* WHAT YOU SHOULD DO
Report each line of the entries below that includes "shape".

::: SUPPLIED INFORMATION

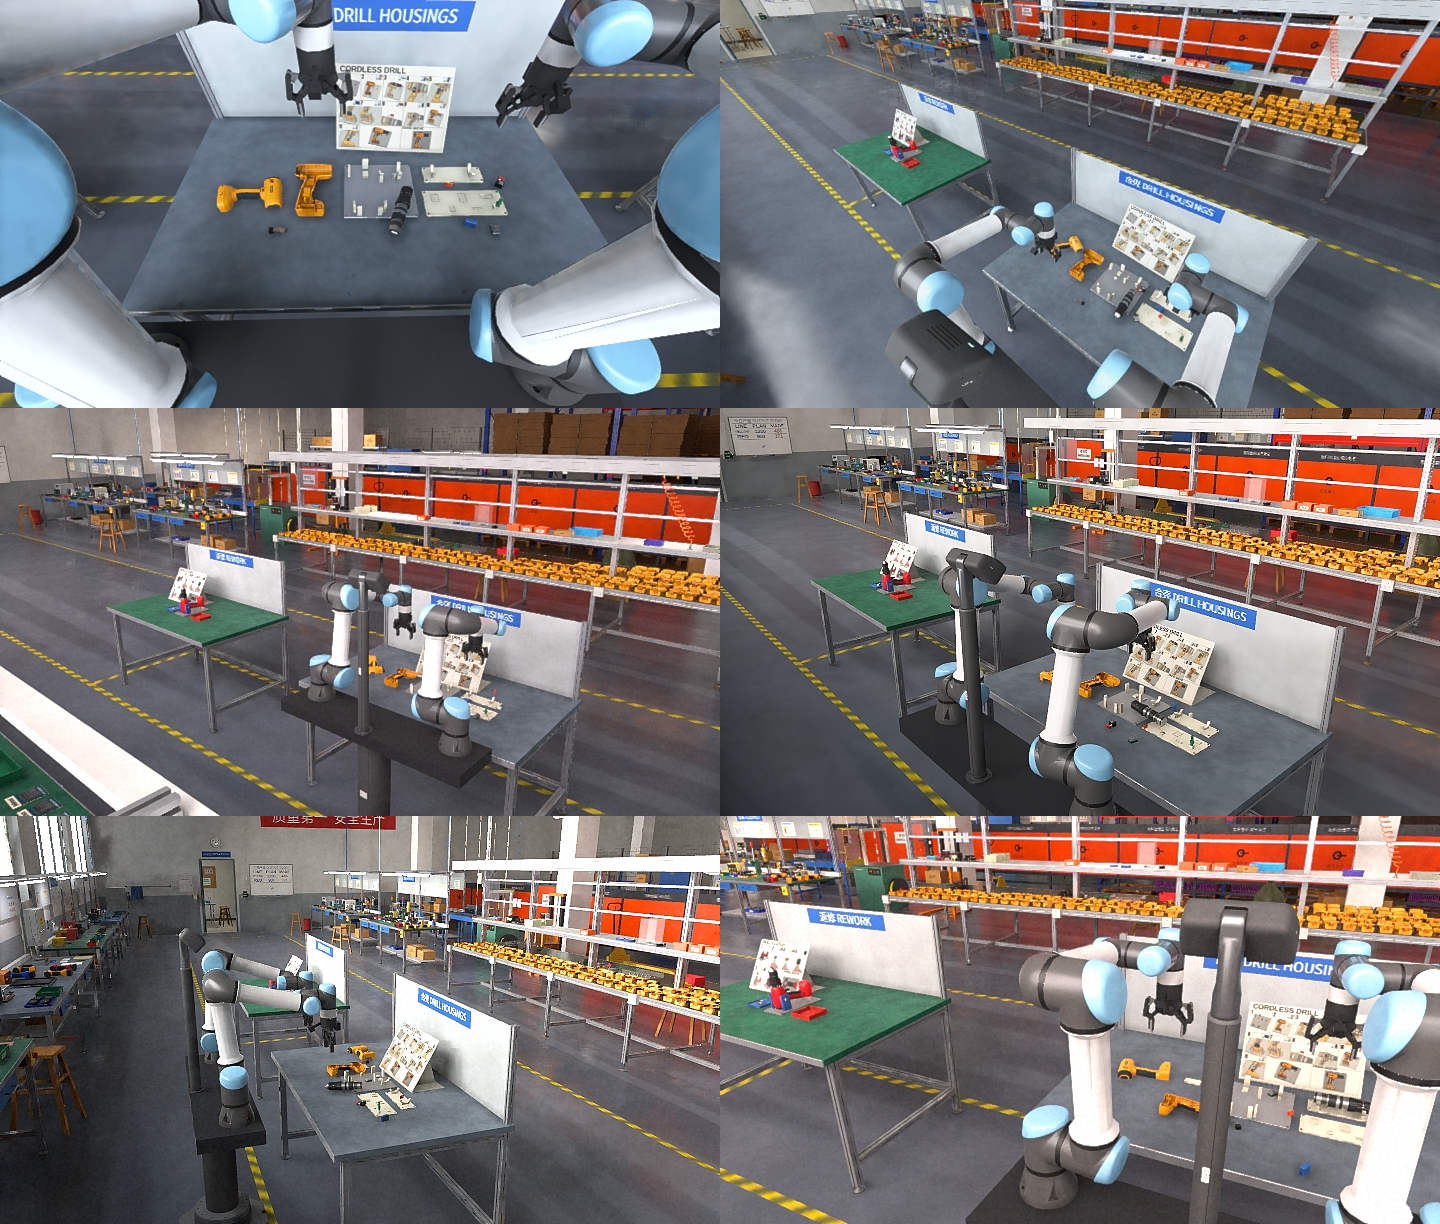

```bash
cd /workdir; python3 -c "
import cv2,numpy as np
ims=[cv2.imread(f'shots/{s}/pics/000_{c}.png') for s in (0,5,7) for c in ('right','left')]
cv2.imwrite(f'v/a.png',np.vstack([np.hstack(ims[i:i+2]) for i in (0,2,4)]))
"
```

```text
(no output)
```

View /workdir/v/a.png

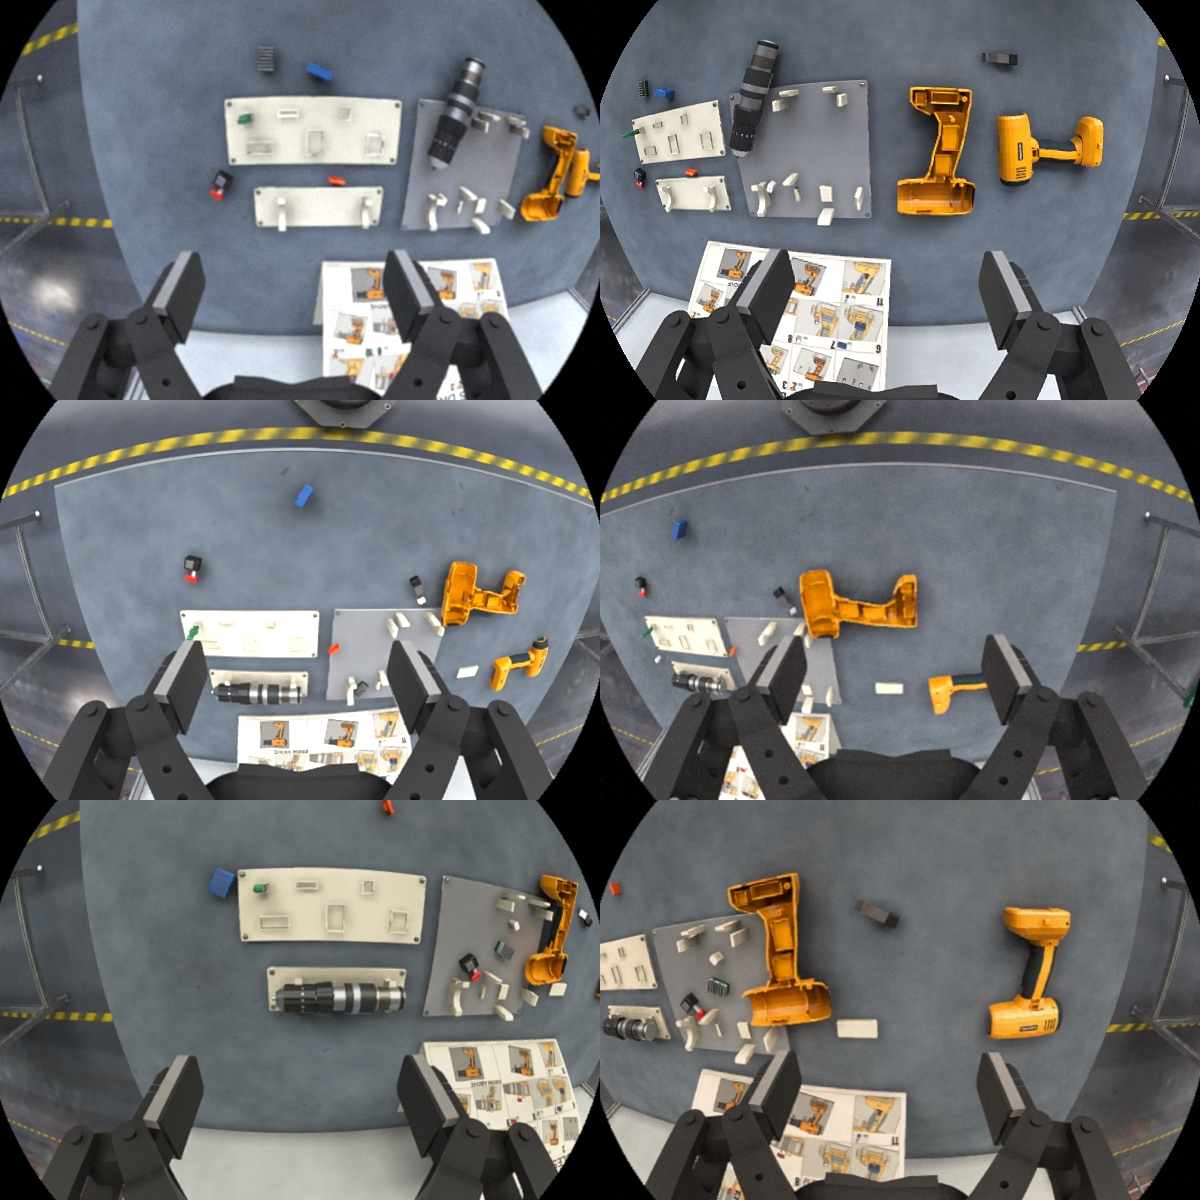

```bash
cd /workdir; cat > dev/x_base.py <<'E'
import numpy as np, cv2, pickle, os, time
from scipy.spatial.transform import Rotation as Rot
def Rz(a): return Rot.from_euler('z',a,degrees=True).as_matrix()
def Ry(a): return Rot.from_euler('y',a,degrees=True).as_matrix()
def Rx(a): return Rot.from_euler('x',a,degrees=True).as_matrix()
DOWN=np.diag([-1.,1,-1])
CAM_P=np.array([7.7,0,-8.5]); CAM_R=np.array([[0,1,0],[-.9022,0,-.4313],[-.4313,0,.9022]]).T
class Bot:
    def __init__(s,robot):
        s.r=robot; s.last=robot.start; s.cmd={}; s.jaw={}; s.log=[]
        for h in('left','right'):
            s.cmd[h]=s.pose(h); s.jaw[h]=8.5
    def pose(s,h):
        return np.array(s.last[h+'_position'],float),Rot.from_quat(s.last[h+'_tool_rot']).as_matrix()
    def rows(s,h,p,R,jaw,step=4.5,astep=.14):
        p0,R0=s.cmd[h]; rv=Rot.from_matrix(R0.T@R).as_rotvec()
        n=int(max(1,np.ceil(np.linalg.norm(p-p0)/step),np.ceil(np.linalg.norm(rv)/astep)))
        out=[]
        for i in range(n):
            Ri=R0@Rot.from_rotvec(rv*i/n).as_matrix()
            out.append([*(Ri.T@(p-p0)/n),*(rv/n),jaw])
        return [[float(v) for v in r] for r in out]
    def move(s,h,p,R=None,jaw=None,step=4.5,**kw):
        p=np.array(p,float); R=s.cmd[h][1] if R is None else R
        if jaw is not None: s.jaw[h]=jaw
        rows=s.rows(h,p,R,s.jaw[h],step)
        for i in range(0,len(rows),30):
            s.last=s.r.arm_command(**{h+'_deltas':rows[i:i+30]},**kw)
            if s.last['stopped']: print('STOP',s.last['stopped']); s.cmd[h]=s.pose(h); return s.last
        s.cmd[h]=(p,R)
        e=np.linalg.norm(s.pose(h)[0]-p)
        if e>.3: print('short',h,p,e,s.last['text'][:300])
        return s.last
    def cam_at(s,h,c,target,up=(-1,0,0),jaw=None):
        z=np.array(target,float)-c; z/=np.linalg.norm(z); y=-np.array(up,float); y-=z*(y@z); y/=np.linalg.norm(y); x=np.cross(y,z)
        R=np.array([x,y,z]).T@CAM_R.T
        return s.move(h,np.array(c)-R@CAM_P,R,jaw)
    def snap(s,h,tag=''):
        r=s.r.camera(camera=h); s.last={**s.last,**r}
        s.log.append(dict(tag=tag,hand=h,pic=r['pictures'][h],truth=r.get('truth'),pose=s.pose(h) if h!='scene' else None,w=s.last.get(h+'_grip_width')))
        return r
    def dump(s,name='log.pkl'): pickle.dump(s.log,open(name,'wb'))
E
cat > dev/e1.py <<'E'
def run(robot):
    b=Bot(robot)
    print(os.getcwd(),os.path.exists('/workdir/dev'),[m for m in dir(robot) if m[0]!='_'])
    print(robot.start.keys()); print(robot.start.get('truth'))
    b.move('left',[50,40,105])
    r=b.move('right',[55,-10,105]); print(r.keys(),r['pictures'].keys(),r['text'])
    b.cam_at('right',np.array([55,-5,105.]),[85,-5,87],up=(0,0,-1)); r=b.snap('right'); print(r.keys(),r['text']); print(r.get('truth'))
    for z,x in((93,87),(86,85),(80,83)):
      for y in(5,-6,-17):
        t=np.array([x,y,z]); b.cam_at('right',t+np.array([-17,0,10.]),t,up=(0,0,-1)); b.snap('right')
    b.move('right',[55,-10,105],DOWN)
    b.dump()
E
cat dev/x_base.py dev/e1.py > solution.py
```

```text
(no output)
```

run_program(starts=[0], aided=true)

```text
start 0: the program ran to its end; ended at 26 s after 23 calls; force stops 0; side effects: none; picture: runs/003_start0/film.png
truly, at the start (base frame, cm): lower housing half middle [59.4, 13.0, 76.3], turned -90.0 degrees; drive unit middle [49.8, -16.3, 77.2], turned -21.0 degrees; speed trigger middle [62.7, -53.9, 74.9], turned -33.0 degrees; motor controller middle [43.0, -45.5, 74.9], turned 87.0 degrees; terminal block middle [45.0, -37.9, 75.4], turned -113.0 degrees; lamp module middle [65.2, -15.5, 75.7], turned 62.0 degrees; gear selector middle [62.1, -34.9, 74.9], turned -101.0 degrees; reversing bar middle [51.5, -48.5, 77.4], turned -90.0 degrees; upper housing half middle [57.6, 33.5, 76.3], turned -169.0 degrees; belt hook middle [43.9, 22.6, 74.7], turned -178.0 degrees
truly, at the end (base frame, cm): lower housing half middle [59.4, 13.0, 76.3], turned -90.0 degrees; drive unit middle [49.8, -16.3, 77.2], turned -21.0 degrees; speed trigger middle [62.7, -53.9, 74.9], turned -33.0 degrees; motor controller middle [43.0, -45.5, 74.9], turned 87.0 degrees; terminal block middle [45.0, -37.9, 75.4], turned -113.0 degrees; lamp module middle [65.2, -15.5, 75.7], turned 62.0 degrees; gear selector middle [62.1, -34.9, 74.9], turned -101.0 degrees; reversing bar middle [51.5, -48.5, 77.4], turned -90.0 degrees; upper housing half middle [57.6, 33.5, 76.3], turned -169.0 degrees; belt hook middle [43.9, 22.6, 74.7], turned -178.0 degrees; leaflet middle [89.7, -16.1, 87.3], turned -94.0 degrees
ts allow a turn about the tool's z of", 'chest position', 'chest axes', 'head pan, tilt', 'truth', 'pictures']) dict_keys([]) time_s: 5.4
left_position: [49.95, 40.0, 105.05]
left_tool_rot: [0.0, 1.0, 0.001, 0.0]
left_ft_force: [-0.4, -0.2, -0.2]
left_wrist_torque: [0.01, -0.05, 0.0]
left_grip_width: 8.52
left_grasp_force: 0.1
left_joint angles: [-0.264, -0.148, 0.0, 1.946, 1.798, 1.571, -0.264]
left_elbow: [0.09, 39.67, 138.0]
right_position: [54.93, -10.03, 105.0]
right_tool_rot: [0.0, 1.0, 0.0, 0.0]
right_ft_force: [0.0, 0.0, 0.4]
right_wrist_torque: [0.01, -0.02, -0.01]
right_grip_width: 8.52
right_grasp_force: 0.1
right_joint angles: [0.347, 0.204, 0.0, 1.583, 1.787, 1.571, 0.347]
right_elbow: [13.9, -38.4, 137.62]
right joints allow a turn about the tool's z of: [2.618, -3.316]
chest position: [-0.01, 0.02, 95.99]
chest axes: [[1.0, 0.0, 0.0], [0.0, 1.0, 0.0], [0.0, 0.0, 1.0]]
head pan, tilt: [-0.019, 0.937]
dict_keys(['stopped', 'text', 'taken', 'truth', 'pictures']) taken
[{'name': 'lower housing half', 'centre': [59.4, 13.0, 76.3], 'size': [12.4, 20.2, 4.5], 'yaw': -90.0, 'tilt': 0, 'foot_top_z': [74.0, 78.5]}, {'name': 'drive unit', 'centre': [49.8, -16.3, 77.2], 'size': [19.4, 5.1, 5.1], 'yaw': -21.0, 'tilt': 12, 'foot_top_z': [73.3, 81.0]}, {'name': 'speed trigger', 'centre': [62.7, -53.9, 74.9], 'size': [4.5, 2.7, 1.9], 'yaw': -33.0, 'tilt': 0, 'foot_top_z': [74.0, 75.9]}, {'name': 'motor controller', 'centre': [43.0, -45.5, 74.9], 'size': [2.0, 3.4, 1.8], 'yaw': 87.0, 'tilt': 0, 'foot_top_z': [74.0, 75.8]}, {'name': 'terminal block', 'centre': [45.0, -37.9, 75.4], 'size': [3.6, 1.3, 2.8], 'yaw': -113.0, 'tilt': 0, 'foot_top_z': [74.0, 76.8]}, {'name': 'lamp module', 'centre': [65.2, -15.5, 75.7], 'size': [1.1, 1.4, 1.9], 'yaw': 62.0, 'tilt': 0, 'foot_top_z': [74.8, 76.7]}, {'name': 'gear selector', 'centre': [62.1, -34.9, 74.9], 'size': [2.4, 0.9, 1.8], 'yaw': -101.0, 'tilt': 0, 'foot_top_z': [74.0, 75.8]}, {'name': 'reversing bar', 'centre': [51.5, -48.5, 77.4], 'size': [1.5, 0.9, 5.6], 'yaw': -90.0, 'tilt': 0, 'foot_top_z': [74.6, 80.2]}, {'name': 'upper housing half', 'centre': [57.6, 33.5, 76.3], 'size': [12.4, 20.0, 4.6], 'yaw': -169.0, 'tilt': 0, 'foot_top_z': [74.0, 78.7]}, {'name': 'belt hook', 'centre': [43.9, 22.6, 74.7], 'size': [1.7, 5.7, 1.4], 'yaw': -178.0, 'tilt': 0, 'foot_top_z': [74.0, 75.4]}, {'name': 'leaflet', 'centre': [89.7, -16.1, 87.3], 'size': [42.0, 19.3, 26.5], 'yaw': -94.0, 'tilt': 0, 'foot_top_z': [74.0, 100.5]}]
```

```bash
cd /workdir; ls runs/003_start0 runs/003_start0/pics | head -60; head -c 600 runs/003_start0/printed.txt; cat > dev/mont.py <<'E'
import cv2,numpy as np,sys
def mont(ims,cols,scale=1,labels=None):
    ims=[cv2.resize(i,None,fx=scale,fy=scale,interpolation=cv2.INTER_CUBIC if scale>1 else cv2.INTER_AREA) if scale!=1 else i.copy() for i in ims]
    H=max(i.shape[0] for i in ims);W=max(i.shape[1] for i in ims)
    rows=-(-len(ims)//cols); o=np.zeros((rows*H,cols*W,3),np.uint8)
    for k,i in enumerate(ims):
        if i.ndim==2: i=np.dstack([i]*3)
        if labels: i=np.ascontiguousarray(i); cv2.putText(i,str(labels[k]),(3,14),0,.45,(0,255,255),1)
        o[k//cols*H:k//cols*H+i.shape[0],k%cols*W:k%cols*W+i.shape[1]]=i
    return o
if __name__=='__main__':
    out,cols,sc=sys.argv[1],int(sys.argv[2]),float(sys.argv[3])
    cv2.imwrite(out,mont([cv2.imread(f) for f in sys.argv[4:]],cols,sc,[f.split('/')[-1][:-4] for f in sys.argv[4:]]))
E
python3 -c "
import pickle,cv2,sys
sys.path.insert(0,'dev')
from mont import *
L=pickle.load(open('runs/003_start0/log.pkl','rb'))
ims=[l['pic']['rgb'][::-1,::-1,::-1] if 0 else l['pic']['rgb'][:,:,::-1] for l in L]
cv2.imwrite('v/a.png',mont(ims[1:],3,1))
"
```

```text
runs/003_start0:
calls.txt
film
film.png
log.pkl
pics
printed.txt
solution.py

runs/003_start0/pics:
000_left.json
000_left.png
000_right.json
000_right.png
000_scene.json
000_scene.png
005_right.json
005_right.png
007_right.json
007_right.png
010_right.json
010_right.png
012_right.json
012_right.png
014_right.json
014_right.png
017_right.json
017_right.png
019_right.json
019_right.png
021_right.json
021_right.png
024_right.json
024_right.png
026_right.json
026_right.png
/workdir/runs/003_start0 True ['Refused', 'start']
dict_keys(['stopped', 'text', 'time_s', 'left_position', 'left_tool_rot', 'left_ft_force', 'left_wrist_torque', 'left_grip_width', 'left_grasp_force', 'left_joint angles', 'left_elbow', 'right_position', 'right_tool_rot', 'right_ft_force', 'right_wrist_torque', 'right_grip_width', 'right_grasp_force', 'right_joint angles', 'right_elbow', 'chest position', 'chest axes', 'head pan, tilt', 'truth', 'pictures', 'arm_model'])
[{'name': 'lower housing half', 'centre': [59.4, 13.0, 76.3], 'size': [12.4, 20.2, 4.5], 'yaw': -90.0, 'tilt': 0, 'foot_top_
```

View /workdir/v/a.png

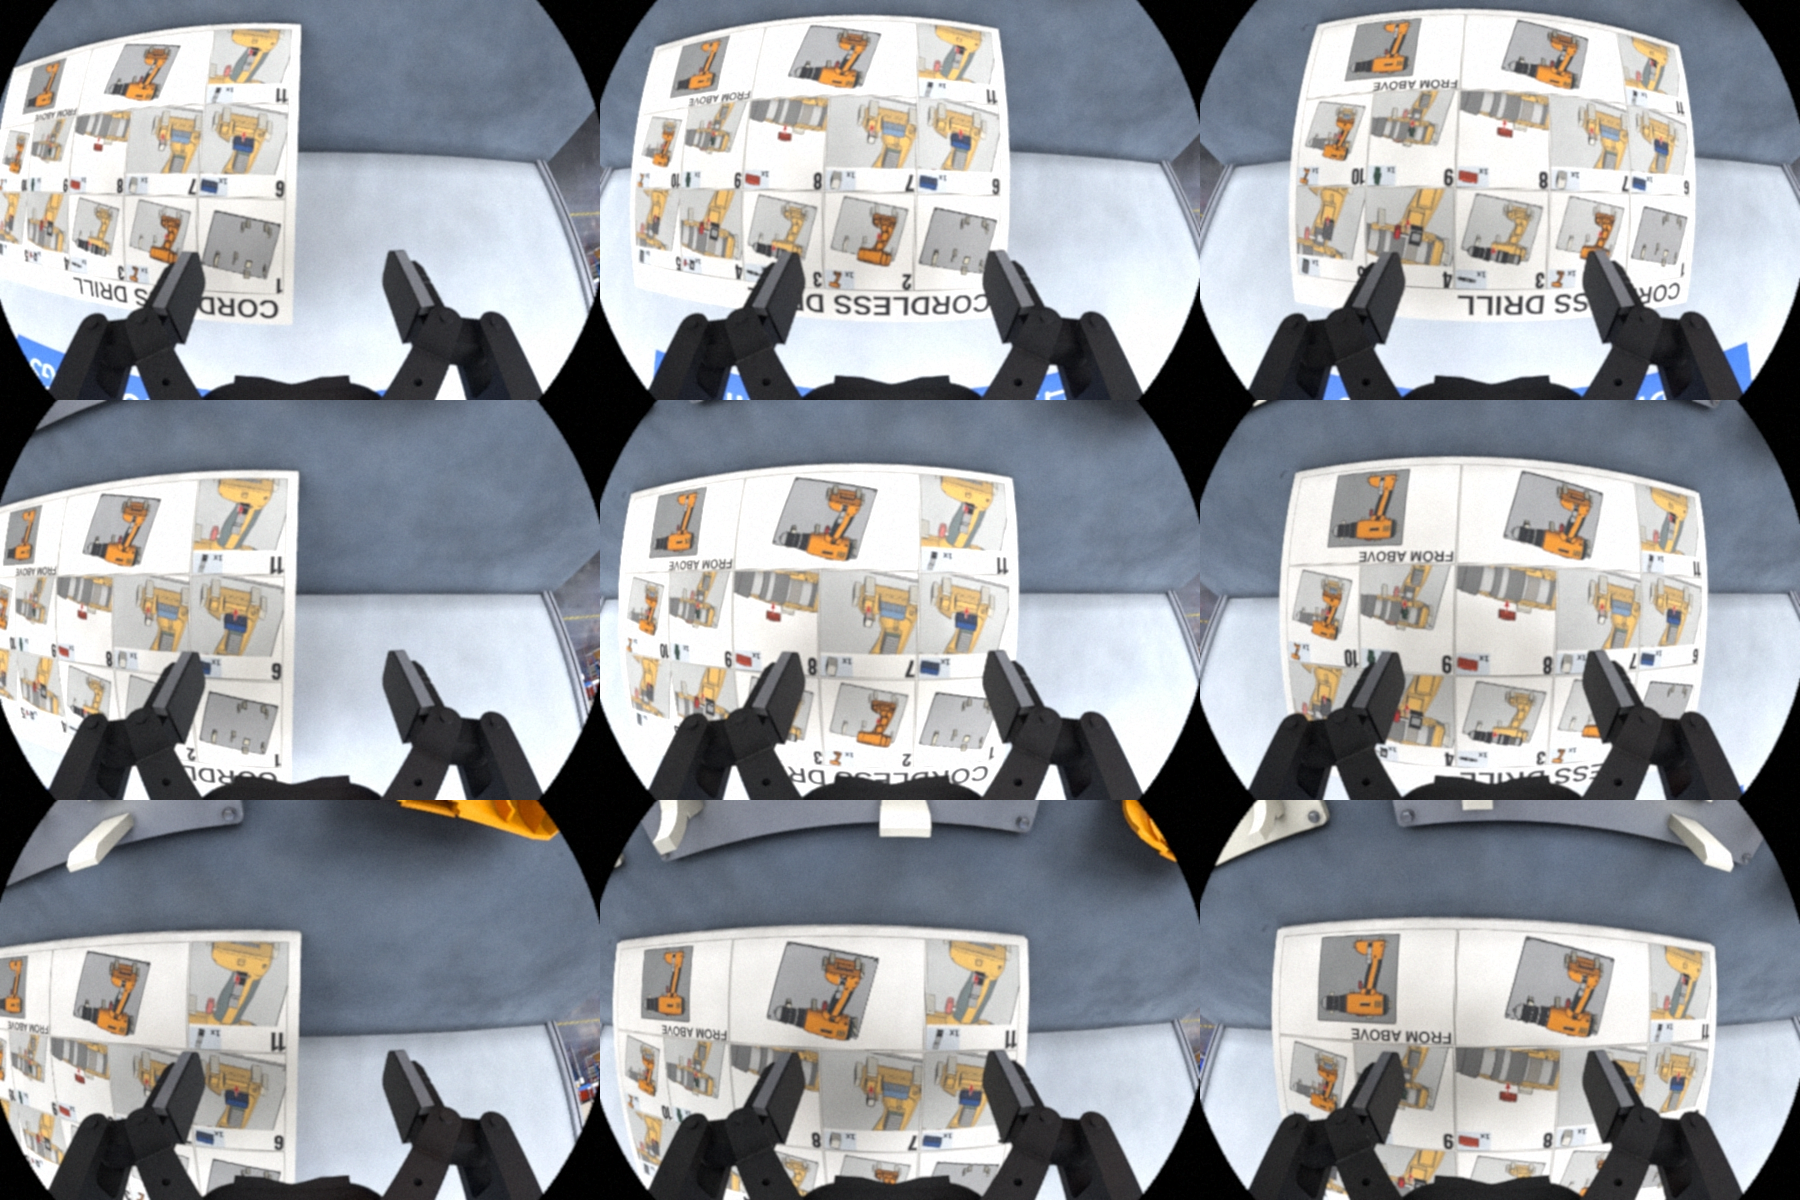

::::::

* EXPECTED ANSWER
    H=max(i.shape[0] for i in ims);W=max(i.shape[1] for i in ims)
        o[k//cols*H:k//cols*H+i.shape[0],k%cols*W:k%cols*W+i.shape[1]]=i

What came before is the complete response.